You might find meaningful connection in settings like workshops or gatherings such as writing circles, expressive art workshops, improv classes, dance classes, yoga workshops, Tai Chi- these help reconnect people with their physical body as a source of emotion, intuition, and grounding—not just fitness. You might want to try mindfulness or meditation retreats, or volunteering with causes that mean something to you—shared purpose can lead to shared insight.
The goal may not be to “look” for someone—but to show up in places where the kind of people you’d want to know are showing up too.
With care, Anita[/quote]
Thank you for such a kind and validating response. You’re really good at making someone feel seen and heard, thank you 🙂
I guess I feel like the events I do are women-heavy. Sometimes I wonder or fear if I am compatible with men… it’s like we run in opposite circles socially? I feel like my interests (dancing, writing, reading, even meditating) are almost exclusively female spaces. But I really value your response. Do you think I should try to get into more masculine things to meet guys? Or is that putting energy into the wrong thing?

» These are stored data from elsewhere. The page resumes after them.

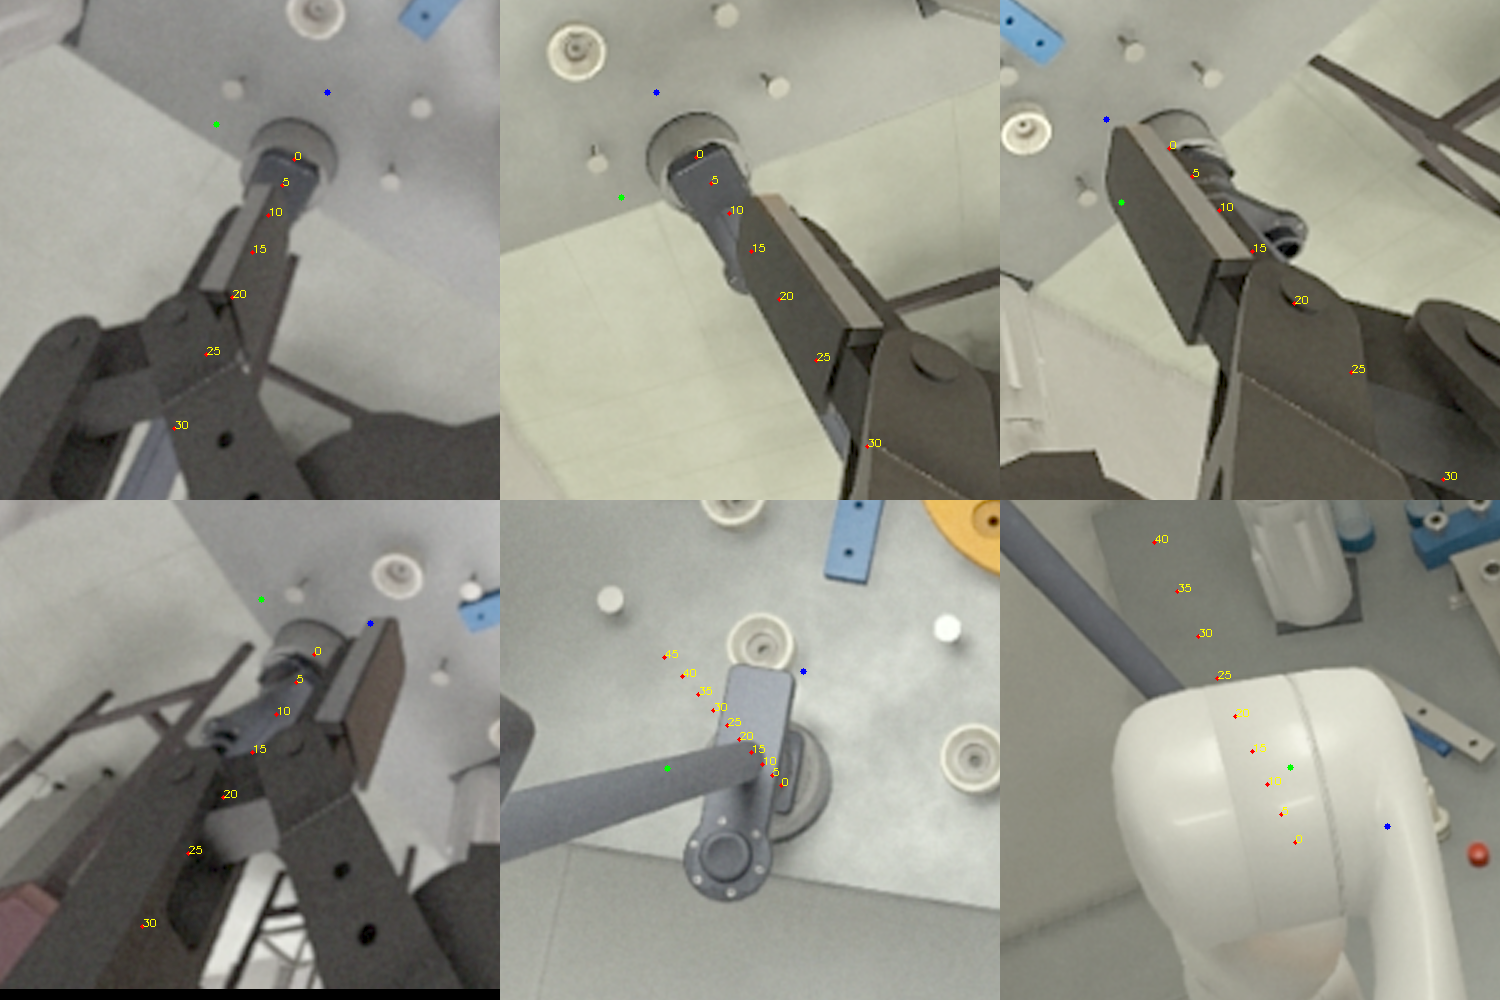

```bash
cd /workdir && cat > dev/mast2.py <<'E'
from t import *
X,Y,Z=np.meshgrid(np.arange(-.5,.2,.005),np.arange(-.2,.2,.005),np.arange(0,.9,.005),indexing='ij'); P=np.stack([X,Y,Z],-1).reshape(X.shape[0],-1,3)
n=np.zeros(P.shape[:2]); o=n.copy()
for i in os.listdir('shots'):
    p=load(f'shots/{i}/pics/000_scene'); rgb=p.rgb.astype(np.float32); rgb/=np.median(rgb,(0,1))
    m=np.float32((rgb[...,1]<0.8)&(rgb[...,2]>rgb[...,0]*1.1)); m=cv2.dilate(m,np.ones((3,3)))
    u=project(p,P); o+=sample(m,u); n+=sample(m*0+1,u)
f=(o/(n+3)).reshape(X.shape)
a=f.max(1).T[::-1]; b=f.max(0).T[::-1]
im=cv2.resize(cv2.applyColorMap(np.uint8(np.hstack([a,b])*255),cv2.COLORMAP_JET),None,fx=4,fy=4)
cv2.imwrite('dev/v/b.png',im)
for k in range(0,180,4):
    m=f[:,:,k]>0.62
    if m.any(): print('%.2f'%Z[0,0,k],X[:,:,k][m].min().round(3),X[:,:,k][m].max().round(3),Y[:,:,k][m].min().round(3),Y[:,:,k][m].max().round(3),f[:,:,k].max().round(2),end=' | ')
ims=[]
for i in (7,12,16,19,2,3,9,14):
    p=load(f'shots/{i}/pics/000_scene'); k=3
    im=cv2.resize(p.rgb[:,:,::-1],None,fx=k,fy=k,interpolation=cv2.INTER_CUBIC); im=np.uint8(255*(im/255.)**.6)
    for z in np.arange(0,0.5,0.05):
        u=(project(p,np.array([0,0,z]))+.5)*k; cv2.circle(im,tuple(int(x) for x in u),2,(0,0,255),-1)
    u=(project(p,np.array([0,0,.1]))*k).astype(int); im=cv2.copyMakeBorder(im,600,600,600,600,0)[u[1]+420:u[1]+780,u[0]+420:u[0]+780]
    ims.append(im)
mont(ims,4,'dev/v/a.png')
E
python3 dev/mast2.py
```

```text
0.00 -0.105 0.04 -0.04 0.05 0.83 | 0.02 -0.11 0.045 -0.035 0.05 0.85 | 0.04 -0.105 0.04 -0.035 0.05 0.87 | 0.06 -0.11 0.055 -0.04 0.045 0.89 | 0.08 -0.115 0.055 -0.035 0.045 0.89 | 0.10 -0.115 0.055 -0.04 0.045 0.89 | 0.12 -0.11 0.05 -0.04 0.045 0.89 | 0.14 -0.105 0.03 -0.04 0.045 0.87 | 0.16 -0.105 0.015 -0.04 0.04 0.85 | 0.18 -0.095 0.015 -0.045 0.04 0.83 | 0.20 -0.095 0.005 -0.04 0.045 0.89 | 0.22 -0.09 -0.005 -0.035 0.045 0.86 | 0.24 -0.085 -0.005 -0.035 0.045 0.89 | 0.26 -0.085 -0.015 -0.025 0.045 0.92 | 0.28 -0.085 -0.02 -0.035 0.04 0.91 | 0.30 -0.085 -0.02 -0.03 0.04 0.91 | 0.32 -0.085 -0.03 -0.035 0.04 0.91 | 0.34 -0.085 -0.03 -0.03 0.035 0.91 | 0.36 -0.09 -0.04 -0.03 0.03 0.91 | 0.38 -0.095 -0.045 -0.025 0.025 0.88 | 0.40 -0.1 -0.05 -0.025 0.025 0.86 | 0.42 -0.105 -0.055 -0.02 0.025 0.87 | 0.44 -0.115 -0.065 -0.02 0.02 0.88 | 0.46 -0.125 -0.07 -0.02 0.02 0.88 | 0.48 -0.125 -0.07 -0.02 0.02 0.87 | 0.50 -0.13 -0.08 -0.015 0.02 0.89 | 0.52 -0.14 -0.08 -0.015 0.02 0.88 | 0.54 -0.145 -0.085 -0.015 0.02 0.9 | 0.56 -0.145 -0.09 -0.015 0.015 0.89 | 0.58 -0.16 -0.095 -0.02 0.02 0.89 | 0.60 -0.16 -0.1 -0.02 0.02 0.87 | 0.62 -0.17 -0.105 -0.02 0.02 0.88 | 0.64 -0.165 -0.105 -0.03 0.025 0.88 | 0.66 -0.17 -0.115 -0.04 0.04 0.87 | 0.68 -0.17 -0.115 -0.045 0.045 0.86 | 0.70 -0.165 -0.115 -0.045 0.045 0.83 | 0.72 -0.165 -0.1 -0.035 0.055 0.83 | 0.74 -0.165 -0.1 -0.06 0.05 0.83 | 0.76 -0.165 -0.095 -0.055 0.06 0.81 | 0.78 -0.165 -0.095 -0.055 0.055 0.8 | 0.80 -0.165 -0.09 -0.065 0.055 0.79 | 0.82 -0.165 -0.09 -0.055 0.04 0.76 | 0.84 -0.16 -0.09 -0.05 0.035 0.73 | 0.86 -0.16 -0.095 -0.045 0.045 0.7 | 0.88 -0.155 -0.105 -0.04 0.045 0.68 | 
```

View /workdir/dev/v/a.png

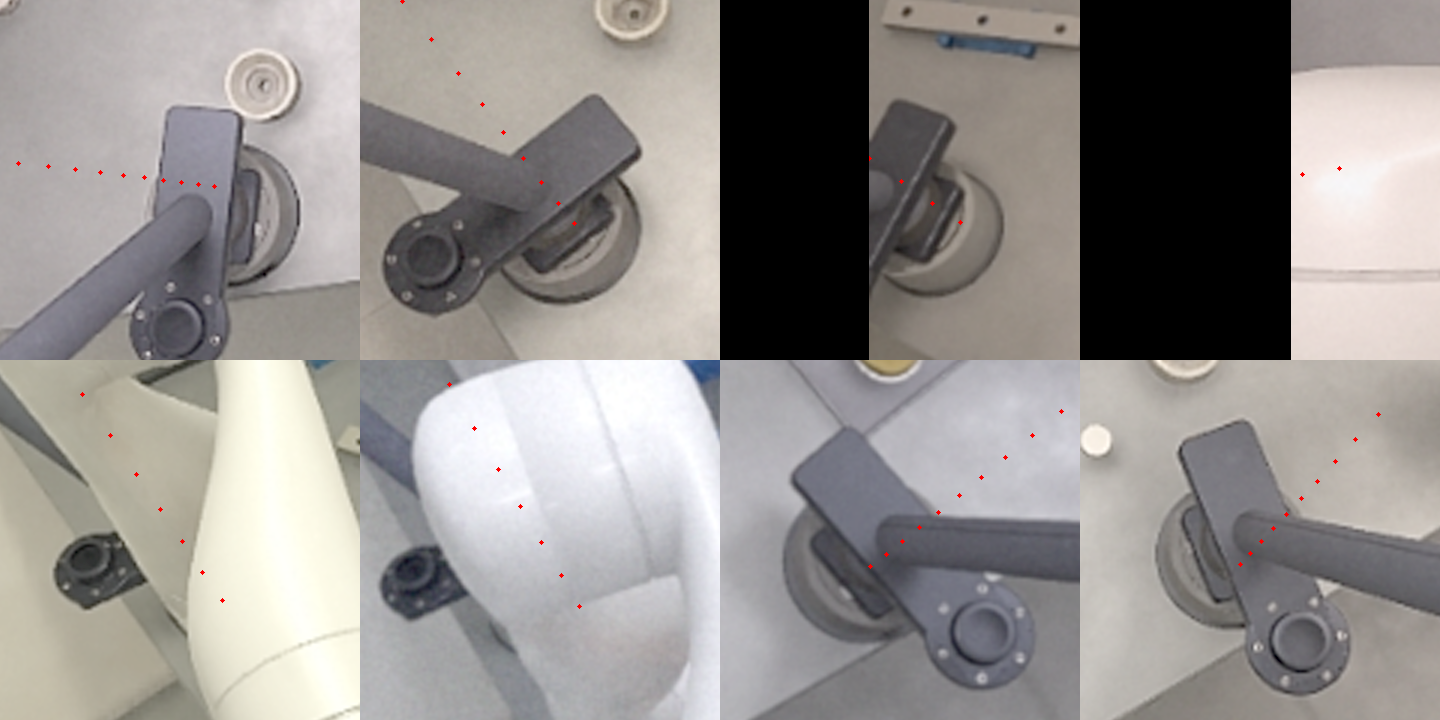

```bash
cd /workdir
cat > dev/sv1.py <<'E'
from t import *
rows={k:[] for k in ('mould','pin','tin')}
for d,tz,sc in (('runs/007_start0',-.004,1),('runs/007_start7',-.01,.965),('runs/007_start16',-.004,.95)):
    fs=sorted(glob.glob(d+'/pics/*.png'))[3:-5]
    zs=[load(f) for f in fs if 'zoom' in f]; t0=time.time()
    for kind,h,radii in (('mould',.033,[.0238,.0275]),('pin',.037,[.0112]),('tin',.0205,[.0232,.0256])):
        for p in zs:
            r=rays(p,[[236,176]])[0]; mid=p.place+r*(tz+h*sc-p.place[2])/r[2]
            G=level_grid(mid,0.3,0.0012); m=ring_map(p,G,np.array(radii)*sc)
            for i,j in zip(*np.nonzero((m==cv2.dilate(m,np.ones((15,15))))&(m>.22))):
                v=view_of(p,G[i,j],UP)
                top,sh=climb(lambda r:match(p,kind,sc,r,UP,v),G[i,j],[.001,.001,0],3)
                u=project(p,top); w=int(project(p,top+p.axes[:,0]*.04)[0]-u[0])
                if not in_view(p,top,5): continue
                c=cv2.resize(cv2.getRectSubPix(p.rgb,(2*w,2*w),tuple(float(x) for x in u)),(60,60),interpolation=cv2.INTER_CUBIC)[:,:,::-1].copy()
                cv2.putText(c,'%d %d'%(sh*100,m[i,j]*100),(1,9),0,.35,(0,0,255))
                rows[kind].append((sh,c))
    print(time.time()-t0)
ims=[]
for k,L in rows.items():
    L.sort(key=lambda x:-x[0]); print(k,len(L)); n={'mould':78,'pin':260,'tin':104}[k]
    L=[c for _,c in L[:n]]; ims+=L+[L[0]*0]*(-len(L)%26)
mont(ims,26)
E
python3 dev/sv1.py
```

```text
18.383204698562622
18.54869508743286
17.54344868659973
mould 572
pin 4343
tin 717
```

July 9, 2025 at 2:14 pm #447456anita
ParticipantDear Tea:
Thank you for sharing all of that—it was brave and beautifully honest. I really hear the mix of longing and confusion, and I want to start by saying: there’s nothing wrong with you. Not for wanting love. Not for wondering how or where it could happen. Not for questioning whether you’re compatible with men just because your social world leans heavily toward women.
You’re not incompatible with men; you’re just moving through spaces where emotional depth is more commonly found among women. That doesn’t mean it can’t exist elsewhere. It does.
You don’t need to adopt “masculine” interests unless you’re truly curious about them. Trying things like outdoor volunteering, mixed-gender workshops, or travel experiences could open new doors—but only if they feel authentic to you.
It’s not about changing who you are. It’s about placing yourself where connection has room to grow. You already carry everything love requires—depth, courage, and emotional presence.
I’m here if you want to explore next steps together.